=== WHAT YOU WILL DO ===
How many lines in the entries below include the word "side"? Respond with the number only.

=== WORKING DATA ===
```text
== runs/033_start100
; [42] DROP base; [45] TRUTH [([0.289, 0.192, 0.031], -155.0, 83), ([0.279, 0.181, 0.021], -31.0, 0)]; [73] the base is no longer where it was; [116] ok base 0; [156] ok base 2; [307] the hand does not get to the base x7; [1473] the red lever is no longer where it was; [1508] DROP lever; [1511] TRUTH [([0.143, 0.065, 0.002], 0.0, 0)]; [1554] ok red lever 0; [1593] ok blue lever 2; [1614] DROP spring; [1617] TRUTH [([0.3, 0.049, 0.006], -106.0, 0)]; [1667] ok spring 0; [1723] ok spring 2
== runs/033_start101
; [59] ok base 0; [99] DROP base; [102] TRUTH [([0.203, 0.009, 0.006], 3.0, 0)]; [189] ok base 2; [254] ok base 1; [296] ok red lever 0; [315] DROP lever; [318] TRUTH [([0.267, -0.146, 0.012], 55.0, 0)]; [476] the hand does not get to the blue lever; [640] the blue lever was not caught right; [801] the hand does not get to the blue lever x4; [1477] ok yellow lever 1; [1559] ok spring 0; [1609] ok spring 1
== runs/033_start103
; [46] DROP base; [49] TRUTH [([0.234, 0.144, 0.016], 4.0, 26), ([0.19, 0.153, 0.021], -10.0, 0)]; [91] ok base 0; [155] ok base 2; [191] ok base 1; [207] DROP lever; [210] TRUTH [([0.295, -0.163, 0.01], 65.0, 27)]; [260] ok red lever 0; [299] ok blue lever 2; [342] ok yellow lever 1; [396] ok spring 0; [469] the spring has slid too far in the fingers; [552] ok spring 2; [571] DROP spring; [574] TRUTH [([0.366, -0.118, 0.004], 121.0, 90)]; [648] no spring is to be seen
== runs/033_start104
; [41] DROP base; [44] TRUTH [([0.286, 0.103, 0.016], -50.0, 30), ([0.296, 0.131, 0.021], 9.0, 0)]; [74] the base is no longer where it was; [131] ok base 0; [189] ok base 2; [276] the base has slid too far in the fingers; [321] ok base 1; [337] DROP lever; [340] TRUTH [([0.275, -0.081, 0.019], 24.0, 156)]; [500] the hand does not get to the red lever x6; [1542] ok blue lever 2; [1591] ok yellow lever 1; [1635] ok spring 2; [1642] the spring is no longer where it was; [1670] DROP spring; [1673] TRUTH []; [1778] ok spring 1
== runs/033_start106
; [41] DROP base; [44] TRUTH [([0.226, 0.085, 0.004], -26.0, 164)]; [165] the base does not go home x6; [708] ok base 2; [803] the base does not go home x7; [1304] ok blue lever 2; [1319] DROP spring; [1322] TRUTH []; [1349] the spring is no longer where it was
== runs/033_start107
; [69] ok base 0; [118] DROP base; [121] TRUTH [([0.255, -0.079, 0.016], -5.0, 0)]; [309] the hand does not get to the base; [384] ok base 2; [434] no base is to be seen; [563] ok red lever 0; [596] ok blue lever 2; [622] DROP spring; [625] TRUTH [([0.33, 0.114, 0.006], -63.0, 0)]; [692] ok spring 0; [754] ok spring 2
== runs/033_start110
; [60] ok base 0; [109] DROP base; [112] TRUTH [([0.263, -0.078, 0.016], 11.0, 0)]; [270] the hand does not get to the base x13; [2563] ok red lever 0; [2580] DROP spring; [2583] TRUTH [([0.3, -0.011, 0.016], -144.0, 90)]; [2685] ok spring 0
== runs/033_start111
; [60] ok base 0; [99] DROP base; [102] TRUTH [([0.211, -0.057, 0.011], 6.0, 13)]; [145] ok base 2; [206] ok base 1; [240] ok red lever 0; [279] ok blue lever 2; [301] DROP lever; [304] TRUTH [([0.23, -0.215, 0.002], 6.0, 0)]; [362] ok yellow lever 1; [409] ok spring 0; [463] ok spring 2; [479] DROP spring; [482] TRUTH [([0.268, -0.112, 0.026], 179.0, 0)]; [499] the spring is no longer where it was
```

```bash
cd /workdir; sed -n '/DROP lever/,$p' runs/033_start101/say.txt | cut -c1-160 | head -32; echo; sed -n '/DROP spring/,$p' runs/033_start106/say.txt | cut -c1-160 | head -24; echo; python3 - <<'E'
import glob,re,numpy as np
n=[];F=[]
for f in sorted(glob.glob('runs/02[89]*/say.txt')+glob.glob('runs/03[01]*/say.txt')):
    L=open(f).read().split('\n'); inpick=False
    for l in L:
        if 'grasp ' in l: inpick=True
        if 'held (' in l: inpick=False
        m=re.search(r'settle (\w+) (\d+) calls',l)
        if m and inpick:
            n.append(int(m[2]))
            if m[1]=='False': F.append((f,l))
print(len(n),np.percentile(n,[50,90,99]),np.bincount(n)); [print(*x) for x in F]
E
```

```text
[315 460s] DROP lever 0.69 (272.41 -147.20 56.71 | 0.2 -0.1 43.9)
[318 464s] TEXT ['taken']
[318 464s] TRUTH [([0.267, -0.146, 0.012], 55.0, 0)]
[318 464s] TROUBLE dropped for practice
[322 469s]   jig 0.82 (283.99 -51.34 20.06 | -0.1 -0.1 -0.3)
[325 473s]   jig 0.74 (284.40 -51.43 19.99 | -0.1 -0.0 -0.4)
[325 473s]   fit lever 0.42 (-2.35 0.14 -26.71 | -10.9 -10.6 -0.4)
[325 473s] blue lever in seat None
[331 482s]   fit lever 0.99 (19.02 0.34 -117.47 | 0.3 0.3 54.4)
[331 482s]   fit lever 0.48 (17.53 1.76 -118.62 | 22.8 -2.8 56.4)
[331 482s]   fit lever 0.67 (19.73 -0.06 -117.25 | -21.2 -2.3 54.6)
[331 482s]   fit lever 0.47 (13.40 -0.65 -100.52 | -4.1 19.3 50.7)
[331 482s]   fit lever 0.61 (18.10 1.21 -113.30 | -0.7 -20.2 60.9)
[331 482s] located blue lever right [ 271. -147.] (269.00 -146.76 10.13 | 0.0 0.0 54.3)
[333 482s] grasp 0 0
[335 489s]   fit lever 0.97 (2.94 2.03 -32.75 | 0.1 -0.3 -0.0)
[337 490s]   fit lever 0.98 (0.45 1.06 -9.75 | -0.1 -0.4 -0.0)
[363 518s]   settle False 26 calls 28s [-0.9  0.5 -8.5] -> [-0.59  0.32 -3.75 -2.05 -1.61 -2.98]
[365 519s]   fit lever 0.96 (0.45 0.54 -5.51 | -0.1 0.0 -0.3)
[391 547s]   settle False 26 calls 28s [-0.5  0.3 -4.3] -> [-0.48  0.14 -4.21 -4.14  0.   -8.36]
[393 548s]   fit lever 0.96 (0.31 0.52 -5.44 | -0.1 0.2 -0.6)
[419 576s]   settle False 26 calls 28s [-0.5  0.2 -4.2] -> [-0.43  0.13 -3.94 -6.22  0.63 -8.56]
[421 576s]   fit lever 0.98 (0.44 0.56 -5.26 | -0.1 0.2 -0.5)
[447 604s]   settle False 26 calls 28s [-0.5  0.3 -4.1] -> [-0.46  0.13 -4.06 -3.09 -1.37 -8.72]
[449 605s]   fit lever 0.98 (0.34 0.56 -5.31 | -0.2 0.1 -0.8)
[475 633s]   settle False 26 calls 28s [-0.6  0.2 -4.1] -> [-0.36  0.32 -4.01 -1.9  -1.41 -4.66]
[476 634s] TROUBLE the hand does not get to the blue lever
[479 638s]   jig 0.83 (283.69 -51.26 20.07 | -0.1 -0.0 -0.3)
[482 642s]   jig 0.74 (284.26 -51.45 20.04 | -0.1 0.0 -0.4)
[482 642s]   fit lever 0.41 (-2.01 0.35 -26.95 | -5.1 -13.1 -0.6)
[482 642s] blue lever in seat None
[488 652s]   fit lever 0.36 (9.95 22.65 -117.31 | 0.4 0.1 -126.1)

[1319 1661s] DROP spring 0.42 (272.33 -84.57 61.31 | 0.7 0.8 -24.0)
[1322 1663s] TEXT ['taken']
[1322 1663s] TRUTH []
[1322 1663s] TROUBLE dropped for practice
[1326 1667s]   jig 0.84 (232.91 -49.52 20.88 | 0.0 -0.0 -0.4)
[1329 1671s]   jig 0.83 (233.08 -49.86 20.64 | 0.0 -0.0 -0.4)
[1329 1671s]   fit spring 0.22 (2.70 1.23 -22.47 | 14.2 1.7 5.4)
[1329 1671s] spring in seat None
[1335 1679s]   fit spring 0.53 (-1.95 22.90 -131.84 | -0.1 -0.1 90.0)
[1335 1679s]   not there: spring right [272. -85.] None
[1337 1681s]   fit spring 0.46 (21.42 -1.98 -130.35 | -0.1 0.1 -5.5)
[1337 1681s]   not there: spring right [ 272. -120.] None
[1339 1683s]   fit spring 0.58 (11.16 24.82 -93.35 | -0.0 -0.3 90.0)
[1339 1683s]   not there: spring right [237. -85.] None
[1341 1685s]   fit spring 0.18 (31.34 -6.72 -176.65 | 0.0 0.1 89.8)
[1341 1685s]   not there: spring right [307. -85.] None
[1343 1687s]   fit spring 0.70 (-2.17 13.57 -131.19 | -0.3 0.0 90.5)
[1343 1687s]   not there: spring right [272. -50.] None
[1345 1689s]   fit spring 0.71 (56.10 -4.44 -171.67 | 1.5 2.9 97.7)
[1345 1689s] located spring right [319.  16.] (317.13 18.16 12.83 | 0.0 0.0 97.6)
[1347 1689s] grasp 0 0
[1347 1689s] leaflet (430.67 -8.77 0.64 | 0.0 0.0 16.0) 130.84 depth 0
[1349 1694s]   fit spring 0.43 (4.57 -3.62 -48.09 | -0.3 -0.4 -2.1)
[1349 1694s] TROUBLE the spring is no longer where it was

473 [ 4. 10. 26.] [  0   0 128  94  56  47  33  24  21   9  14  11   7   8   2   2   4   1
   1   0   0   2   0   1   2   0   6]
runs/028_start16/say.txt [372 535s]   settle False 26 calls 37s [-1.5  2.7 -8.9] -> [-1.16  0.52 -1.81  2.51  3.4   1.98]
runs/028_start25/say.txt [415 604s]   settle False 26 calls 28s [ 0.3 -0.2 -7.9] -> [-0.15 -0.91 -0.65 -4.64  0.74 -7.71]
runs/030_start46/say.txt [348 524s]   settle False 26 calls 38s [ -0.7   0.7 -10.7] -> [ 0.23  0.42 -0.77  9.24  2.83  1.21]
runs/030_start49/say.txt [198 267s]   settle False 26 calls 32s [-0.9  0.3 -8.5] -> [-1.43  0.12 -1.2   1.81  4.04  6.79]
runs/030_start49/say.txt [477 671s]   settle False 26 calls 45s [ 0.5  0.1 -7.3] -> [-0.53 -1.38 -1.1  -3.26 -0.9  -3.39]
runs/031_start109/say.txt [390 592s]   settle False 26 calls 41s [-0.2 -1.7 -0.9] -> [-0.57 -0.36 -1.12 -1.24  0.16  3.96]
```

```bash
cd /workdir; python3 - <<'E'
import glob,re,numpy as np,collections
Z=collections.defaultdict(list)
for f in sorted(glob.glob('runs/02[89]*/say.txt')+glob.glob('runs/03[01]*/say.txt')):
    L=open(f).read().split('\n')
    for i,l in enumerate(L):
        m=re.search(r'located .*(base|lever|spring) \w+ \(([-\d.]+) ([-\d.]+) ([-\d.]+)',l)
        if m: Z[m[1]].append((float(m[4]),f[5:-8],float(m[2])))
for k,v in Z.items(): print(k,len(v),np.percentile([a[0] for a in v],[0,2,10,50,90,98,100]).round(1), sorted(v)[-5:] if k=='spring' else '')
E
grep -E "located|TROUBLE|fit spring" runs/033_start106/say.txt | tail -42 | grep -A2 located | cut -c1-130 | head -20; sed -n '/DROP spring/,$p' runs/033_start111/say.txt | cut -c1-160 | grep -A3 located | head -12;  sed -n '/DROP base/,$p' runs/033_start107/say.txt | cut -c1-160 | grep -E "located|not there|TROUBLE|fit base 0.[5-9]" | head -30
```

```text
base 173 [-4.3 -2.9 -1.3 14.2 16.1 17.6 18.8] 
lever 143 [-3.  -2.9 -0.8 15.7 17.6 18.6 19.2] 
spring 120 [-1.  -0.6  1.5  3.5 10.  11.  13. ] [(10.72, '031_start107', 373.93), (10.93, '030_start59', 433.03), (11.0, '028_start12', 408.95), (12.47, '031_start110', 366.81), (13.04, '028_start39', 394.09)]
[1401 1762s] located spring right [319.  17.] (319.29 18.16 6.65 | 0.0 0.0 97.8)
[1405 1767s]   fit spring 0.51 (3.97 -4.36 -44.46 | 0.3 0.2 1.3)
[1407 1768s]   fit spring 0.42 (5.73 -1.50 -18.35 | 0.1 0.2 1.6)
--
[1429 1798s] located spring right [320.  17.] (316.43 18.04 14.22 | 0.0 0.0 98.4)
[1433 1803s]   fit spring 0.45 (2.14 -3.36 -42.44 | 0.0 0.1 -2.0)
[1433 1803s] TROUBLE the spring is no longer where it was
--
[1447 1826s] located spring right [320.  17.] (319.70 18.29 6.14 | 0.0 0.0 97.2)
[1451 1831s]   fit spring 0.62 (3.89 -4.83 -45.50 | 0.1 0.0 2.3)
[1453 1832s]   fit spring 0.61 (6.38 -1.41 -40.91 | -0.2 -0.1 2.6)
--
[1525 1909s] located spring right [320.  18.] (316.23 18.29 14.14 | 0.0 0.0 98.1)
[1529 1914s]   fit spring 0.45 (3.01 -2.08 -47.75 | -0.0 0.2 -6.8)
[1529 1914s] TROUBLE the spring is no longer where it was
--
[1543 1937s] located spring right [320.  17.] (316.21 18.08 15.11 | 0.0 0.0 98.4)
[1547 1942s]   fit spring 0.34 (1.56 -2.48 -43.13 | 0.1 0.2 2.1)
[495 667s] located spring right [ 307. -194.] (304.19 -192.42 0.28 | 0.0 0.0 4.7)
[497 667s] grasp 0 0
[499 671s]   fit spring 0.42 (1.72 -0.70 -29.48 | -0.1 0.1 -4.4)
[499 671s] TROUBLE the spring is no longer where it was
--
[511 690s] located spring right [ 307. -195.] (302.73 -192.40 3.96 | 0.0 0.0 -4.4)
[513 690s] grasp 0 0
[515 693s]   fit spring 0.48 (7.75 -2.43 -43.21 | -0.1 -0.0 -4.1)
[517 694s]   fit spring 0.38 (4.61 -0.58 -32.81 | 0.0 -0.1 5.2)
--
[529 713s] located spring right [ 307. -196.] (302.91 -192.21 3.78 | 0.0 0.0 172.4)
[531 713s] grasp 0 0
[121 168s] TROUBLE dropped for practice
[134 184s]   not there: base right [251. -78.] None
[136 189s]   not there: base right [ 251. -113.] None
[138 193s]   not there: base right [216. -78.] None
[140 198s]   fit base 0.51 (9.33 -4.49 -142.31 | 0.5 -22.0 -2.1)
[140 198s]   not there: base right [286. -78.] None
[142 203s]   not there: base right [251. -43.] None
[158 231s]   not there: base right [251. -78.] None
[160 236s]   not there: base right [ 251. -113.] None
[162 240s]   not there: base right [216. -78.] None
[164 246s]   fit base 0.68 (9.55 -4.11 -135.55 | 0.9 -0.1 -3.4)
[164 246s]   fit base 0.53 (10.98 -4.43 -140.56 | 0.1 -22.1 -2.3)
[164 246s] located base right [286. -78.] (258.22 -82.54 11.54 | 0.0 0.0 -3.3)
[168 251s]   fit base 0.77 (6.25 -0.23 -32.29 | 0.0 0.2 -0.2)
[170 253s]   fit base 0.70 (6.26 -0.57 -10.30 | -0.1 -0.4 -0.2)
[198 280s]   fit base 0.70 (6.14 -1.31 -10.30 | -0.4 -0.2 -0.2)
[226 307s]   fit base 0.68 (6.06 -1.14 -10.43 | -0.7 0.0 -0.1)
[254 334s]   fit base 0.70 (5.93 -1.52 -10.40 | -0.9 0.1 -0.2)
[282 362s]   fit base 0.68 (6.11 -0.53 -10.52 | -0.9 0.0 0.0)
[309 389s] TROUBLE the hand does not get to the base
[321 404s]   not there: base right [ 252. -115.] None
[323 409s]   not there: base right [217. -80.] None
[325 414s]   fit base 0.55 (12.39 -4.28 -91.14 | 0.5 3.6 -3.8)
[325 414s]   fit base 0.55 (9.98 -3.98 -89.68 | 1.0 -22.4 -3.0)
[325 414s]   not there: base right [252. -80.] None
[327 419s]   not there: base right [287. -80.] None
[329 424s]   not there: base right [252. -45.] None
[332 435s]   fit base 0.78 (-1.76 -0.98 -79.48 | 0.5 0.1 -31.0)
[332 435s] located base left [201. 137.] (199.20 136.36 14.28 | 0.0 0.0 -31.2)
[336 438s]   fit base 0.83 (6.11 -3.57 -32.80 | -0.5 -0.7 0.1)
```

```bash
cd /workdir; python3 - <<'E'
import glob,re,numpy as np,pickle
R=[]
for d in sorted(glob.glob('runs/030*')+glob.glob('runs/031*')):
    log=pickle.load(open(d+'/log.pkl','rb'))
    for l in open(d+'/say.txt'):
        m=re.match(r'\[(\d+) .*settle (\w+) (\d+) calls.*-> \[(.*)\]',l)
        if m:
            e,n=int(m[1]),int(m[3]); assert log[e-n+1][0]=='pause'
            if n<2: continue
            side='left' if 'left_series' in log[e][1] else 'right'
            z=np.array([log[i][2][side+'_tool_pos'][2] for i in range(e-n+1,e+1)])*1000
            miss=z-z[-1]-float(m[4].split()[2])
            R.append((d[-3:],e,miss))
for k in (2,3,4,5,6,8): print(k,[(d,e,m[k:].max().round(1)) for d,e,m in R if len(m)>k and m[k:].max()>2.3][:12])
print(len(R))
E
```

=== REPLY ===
2